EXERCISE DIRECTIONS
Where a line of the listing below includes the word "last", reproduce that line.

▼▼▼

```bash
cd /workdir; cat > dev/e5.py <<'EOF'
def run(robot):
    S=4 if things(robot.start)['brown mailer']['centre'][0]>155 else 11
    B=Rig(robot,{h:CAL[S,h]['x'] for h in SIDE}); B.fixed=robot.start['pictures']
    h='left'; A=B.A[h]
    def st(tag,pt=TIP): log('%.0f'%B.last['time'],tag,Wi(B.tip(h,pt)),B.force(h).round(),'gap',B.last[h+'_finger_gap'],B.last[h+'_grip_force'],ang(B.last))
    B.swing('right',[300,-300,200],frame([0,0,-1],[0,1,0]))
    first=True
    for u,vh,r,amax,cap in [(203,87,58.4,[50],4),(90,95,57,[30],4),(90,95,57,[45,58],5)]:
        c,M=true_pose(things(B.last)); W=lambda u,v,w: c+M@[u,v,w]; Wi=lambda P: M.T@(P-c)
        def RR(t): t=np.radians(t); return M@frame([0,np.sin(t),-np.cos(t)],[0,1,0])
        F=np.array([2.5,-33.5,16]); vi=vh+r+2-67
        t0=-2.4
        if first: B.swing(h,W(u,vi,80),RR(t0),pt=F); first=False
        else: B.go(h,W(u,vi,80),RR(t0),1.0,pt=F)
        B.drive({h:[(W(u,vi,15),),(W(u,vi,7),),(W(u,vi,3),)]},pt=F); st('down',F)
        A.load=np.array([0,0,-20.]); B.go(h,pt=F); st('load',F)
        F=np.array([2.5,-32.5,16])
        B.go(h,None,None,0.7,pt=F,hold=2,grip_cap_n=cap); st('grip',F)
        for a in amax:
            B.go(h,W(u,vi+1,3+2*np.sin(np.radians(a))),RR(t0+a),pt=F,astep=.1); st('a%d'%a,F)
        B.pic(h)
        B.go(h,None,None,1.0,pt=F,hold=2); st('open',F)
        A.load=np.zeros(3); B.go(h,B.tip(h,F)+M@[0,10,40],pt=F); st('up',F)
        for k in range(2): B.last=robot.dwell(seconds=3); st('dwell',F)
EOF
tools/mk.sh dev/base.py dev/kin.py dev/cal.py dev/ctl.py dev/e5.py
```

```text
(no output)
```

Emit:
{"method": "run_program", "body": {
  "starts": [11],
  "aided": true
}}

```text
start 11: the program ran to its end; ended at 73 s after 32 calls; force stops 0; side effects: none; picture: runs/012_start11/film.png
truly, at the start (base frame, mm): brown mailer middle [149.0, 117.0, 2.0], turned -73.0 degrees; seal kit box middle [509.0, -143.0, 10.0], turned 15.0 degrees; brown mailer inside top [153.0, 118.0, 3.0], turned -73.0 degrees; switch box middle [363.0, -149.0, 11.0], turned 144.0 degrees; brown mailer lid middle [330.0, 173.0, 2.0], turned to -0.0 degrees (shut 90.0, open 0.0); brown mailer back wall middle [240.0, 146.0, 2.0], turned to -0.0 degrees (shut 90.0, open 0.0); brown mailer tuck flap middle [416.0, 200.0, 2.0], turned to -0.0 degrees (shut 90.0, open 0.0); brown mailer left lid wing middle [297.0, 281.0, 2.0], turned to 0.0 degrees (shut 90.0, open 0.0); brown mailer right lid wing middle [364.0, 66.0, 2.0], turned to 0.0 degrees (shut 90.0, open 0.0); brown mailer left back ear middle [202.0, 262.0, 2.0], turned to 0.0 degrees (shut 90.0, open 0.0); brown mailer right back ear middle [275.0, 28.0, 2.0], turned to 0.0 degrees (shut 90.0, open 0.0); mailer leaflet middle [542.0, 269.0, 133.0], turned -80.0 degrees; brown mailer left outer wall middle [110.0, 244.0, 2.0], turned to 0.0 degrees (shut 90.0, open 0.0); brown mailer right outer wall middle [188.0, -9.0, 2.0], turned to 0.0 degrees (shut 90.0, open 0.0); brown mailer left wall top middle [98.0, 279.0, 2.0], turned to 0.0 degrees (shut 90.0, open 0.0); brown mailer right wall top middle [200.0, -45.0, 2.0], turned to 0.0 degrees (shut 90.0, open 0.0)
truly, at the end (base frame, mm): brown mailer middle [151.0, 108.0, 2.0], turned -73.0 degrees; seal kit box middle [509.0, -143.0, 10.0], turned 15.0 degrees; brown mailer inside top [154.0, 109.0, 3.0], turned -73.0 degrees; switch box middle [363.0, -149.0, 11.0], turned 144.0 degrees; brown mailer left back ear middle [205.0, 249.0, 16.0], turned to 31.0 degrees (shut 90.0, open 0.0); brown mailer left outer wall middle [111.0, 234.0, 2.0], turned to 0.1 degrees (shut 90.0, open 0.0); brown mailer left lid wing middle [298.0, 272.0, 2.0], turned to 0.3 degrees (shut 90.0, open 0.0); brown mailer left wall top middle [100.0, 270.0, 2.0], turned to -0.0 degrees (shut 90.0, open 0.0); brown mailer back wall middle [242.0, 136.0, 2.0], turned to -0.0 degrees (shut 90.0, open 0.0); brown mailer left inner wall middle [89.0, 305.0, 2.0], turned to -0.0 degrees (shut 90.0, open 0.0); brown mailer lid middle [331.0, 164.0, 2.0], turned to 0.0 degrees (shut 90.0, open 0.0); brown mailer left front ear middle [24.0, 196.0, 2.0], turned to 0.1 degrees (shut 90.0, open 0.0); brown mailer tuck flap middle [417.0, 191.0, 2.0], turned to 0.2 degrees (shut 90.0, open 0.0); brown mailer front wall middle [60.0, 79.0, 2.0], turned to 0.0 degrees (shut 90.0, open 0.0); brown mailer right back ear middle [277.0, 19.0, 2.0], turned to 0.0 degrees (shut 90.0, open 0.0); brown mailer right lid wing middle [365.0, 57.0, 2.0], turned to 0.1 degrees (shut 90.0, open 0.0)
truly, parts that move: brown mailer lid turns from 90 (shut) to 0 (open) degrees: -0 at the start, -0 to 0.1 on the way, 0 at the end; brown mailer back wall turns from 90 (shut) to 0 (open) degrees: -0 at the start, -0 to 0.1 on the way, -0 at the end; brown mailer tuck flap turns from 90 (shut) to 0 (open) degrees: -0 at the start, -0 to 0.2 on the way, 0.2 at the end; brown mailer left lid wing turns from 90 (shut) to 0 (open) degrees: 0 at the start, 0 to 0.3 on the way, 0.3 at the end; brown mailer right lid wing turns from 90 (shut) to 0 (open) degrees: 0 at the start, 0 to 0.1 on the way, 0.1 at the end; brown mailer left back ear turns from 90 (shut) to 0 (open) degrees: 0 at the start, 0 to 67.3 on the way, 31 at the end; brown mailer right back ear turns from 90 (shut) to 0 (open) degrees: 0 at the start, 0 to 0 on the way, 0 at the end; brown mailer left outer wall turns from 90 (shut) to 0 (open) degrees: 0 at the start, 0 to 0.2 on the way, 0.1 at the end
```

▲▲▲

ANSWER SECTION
    def st(tag,pt=TIP): log('%.0f'%B.last['time'],tag,Wi(B.tip(h,pt)),B.force(h).round(),'gap',B.last[h+'_finger_gap'],B.last[h+'_grip_force'],ang(B.last))
        c,M=true_pose(things(B.last)); W=lambda u,v,w: c+M@[u,v,w]; Wi=lambda P: M.T@(P-c)
        for k in range(2): B.last=robot.dwell(seconds=3); st('dwell',F)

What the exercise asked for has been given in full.